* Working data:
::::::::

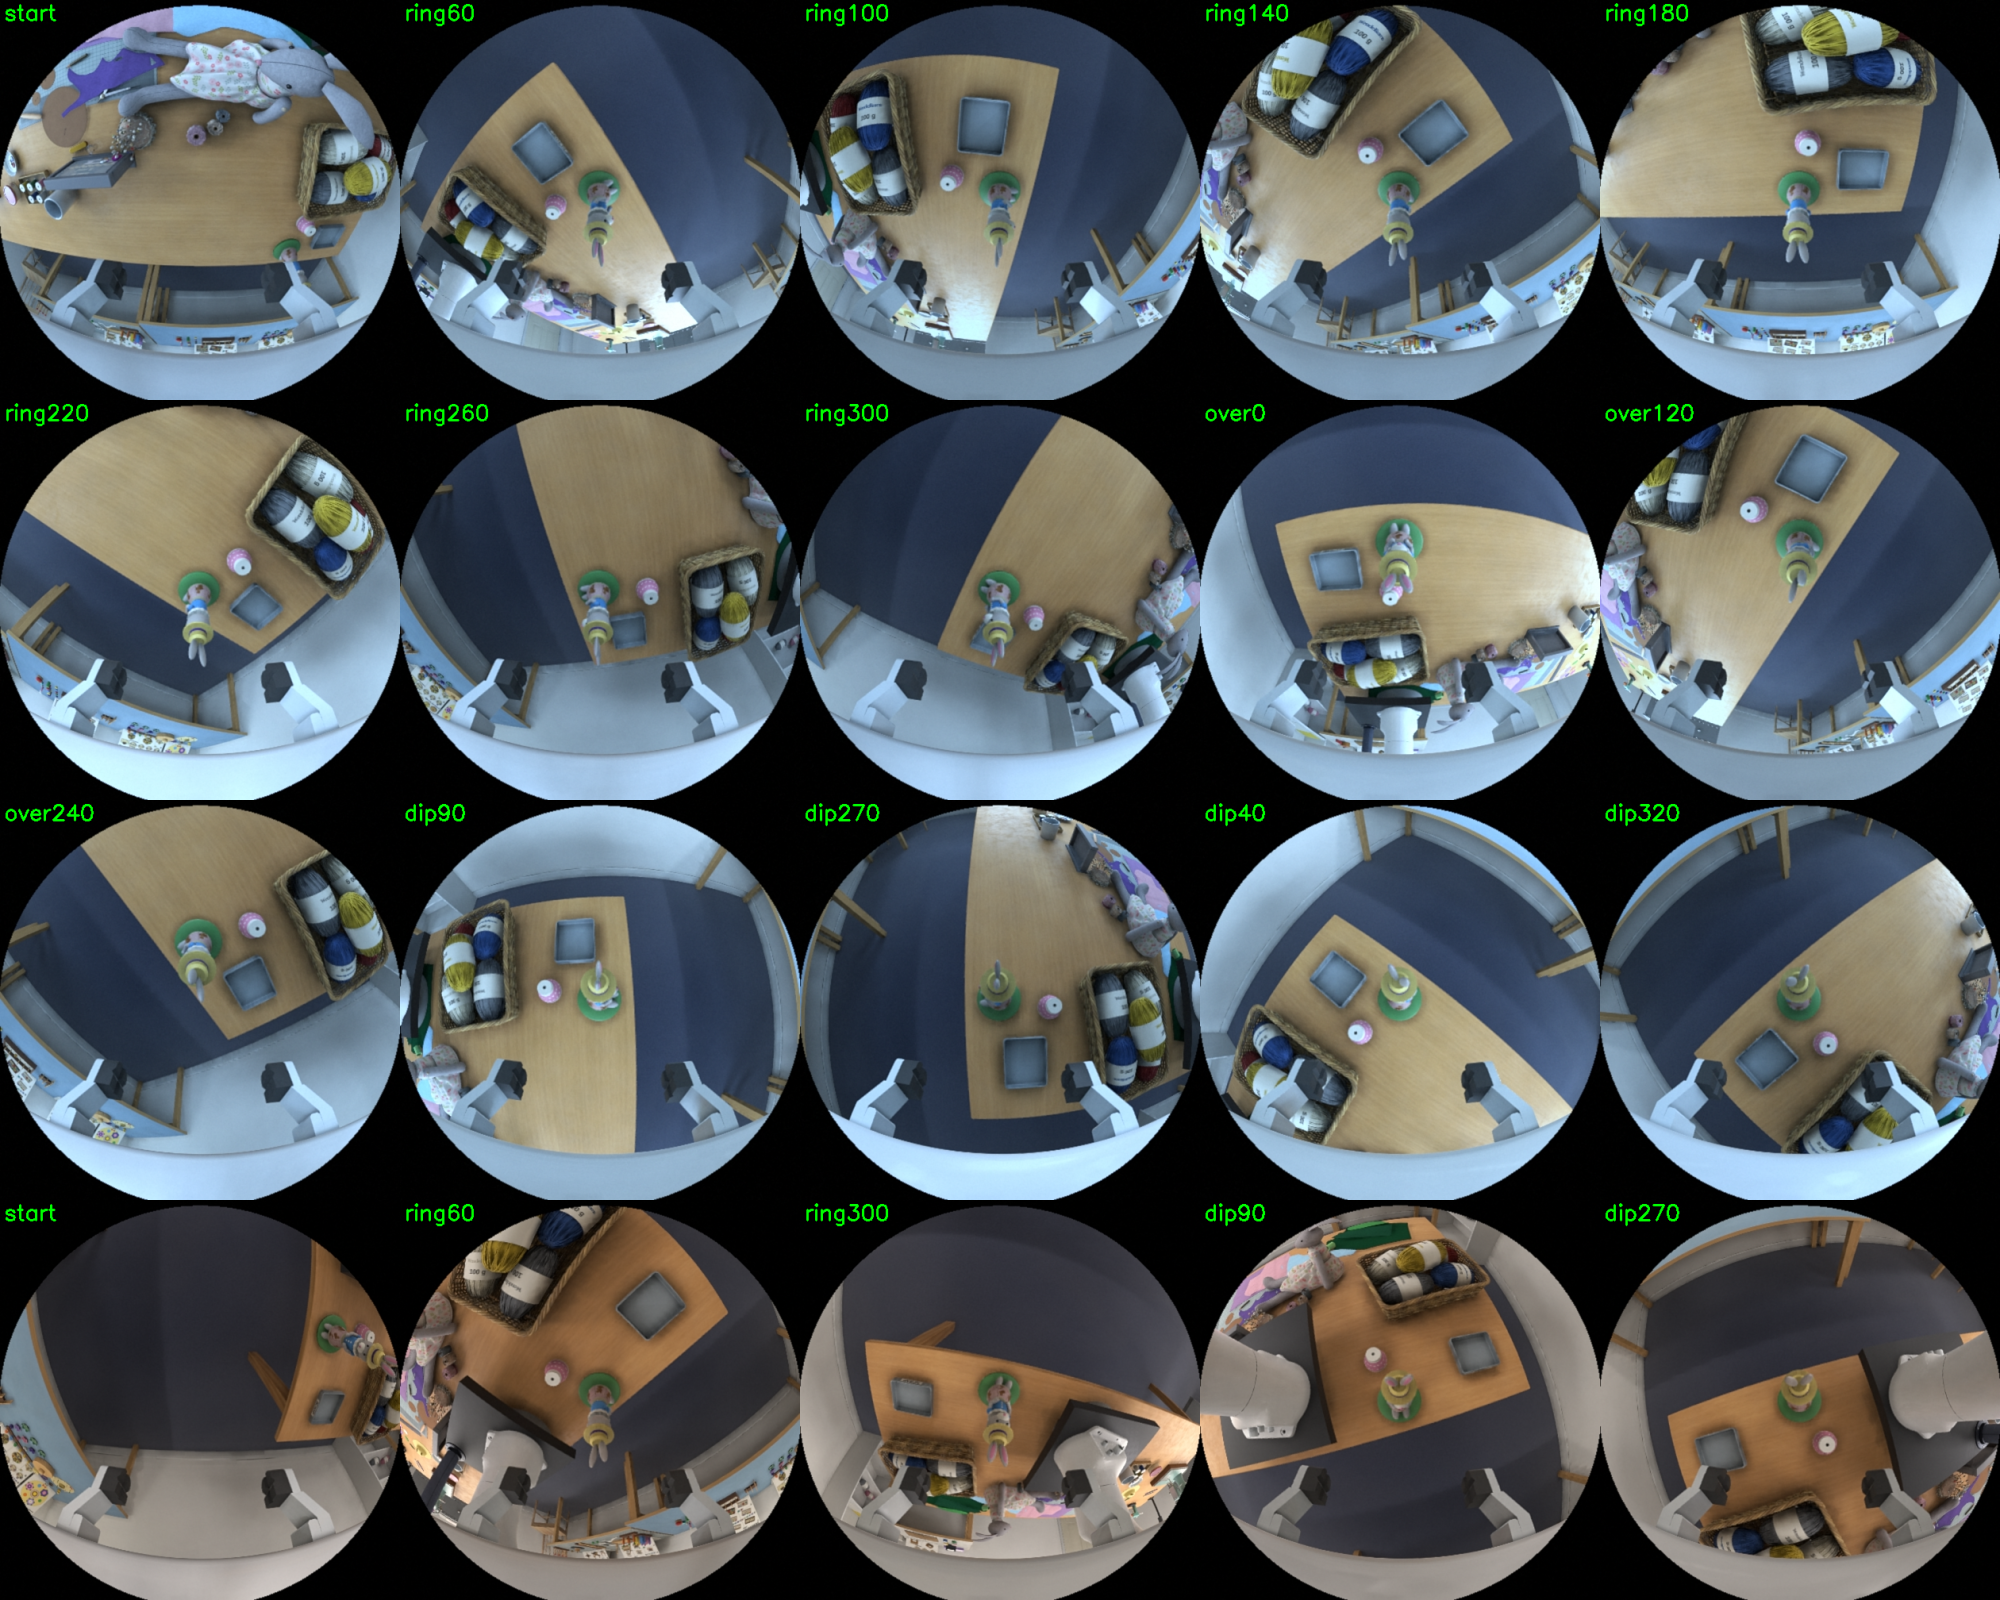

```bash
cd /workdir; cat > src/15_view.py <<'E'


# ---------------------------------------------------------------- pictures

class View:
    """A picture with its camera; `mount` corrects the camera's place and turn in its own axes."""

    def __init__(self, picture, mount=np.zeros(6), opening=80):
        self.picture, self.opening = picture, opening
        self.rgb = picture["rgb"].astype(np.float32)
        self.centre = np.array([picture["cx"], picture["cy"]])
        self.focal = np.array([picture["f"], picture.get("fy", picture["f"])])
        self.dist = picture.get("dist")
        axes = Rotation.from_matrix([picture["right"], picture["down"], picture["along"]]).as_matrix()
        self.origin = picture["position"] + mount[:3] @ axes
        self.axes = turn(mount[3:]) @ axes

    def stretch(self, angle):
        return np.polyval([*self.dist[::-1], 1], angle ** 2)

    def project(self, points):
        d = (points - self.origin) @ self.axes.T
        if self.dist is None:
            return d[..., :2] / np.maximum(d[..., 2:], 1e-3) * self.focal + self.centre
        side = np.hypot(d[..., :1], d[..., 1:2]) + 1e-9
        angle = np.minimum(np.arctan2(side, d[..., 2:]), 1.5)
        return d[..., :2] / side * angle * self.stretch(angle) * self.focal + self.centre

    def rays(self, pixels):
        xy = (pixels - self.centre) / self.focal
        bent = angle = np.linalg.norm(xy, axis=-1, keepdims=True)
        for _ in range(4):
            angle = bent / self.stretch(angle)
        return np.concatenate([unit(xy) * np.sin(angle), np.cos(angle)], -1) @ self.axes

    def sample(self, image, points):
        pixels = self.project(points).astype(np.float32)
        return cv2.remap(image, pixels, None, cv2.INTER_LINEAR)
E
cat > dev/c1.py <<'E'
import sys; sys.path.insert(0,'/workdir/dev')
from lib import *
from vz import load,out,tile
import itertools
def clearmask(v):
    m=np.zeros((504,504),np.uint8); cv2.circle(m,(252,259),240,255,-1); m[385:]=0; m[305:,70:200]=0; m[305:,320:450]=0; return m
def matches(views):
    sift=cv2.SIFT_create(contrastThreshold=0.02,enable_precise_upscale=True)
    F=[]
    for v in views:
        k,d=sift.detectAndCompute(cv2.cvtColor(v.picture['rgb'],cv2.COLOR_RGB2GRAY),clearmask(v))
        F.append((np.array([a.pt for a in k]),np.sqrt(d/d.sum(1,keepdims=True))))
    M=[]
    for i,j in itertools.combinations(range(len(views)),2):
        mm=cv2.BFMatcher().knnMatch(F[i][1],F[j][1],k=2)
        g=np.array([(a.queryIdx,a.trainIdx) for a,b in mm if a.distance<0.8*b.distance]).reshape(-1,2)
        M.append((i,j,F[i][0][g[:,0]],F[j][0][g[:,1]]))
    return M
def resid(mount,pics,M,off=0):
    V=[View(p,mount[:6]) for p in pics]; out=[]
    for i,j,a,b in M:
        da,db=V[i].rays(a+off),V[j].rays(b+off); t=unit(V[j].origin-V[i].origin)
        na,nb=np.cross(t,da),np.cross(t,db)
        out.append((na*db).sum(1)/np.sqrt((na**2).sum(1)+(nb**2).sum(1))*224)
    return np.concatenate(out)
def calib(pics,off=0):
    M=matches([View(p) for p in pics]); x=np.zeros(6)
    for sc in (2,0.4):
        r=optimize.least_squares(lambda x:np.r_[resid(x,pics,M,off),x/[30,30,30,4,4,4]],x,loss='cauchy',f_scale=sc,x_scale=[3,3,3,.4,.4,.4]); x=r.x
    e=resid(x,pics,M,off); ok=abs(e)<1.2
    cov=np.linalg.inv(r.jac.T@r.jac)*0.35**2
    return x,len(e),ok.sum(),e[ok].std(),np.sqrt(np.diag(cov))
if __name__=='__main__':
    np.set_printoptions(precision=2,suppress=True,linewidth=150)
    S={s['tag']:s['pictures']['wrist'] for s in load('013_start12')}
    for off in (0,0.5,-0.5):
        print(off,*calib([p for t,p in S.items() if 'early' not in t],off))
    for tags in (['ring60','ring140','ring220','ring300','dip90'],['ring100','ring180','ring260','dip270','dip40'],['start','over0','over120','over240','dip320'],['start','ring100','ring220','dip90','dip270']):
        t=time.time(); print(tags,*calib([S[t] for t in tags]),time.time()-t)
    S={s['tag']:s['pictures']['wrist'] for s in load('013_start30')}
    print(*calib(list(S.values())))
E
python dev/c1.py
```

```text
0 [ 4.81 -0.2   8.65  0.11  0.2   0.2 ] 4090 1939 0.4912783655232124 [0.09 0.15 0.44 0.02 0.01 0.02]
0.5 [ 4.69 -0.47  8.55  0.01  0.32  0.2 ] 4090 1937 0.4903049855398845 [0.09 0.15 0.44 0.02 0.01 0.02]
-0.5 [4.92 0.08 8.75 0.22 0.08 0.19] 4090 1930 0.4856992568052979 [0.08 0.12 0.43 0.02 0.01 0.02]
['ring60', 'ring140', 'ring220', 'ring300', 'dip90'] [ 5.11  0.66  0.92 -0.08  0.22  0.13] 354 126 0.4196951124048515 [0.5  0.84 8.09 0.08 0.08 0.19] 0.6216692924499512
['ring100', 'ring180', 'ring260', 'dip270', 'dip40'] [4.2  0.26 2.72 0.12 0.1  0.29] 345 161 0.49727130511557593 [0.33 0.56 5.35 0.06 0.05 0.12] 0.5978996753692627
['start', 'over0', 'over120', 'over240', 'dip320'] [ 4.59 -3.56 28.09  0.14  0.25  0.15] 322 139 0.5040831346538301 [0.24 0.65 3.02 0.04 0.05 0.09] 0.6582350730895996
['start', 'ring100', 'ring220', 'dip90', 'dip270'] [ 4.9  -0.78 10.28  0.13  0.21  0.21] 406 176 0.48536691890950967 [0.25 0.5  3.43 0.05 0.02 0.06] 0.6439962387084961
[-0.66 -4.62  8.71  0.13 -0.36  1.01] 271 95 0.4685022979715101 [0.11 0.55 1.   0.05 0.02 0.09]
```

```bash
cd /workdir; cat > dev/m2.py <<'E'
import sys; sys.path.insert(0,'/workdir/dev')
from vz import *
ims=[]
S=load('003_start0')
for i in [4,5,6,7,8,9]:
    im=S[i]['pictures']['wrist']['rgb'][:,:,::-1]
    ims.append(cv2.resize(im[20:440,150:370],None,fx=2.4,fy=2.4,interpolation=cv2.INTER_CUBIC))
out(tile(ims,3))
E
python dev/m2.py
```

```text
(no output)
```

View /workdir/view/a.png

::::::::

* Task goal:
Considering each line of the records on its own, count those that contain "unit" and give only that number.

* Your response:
2